A student says 'I sentence you to ten years' to a classmate as a joke. Why does this NOT constitute a genuine sentencing under Austin's theory?
ABecause it was spoken in a joking tone, which cancels illocutionary force
BBecause the student lacks the institutional authority to sentence anyone — the felicity conditions fail
CBecause the sentence was not spoken in a courtroom
DBecause the classmate did not consent to being sentenced
Austin's framework focuses on whether the conventional procedure was properly executed by a qualified person in appropriate circumstances — not on tone or intention alone. A licensed judge in the wrong context might also fail to execute a sentencing correctly. The key felicity condition here is institutional authority: only a person empowered by the legal system to sentence can perform this act. Without that authority, the performative misfires regardless of tone, setting, or consent.
Question 2 Multiple Choice
When a judge says 'I hereby find the defendant guilty,' this utterance is best described as:
AA constative statement that accurately describes a verdict already reached by the jury
BA false statement if the judge privately believes the defendant is innocent
CAn explicit performative that constitutes the verdict by being uttered in the correct institutional circumstances
DA locutionary act with no illocutionary dimension
This is a paradigm case of an explicit performative: the utterance does not report a verdict happening elsewhere — it enacts the verdict. The key feature is that saying IS doing. It cannot sensibly be evaluated as true or false (unlike a constative), but can succeed or fail based on whether the appropriate conditions are met: the right person, the right procedure, the right context. Option A confuses performatives with constatives by treating the utterance as a description rather than an action.
Question 3 True / False
Explicit performative utterances like 'I promise' or 'I declare you married' can be evaluated as true or false, just like ordinary descriptive statements.
TTrue
FFalse
Answer: False
This is the central distinction Austin draws. Constative utterances — 'He promised to pay' or 'They are married' — describe states of affairs and are subject to truth or falsity. But explicit performatives are not in the business of describing: they are doing. 'I promise to pay' doesn't describe a promise; it constitutes one. The appropriate evaluation dimension is felicity (did the act succeed or misfire?) rather than truth-value. You can ask whether a promise was felicitous; you cannot ask whether it was true.
Question 4 True / False
For an explicit performative to succeed, the speaker must have the relevant institutional authority and the conventional procedure must be executed correctly and completely.
TTrue
FFalse
Answer: True
This captures Austin's conditions for felicity. He identified several ways performatives can misfire: the procedure may not exist, the participants may not be qualified, the procedure may be executed incorrectly or incompletely, or the required intentions may be absent. A marriage performed by an unlicensed officiant, a contract signed by someone without authority, or a promise extracted under duress — each fails for a different felicity condition. The utterance happens, but the social-institutional reality it was supposed to create does not come into being.
Question 5 Short Answer
What is the difference between a constative and a performative utterance, and why can't you ask whether 'I promise to pay you back' is true?

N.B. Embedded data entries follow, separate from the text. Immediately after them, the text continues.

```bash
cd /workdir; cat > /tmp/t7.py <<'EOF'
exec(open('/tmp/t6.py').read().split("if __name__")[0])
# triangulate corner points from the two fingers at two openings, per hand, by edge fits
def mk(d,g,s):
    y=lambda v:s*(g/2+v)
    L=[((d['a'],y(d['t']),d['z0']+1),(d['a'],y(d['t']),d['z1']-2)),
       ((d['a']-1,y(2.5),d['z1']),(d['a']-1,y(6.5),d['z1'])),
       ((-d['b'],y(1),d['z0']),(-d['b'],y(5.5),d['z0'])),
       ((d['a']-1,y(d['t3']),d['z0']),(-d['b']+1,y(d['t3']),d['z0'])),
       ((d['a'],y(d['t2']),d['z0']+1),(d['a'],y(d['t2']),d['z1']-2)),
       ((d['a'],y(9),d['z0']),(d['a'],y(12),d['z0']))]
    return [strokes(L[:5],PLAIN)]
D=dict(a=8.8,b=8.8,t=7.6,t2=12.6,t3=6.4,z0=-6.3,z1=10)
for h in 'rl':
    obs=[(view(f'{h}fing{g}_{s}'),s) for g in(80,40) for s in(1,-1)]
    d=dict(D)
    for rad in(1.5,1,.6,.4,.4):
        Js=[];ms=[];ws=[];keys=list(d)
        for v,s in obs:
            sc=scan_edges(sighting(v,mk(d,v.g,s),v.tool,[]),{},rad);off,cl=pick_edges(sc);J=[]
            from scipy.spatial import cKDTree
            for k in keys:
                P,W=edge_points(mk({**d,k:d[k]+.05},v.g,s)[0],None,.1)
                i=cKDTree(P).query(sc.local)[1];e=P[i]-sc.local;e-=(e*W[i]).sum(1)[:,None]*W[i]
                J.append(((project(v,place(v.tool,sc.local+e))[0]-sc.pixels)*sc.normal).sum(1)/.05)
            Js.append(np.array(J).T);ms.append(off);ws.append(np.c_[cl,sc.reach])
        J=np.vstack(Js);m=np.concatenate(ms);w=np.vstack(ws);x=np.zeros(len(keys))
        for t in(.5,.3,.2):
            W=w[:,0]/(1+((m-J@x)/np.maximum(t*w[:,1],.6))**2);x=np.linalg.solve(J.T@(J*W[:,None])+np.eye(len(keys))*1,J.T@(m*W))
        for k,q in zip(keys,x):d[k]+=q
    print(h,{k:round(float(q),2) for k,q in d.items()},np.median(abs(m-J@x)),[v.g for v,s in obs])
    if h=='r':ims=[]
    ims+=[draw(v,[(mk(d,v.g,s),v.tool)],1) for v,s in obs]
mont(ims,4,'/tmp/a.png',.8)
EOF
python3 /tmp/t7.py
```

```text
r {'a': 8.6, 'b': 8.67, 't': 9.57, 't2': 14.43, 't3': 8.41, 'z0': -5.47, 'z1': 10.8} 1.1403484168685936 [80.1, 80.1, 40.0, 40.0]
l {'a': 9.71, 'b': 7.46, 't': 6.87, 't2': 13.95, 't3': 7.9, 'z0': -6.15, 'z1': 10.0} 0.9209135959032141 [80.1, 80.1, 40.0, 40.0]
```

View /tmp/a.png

Think about your answer, then reveal below.
Model answer: A constative describes a state of affairs and can be true or false (e.g., 'He promised to pay' can be evaluated against what actually happened). A performative enacts an action in the very saying of it — it doesn't describe, it does. 'I promise to pay' isn't reporting a promise; uttering it under the right conditions IS the promise. You can't ask if it's true because it's not making a claim about the world — it's creating a new normative reality.
The distinction reveals that language is not only a mirror of the world but one of the primary tools through which social reality is constructed. Marriages, verdicts, appointments, and promises exist because people use the right words in the right circumstances. Asking whether 'I promise' is true is a category error — it's like asking whether a handshake is accurate. The relevant question is whether the promise was genuinely made (felicitous) or somehow defective (infelicitous).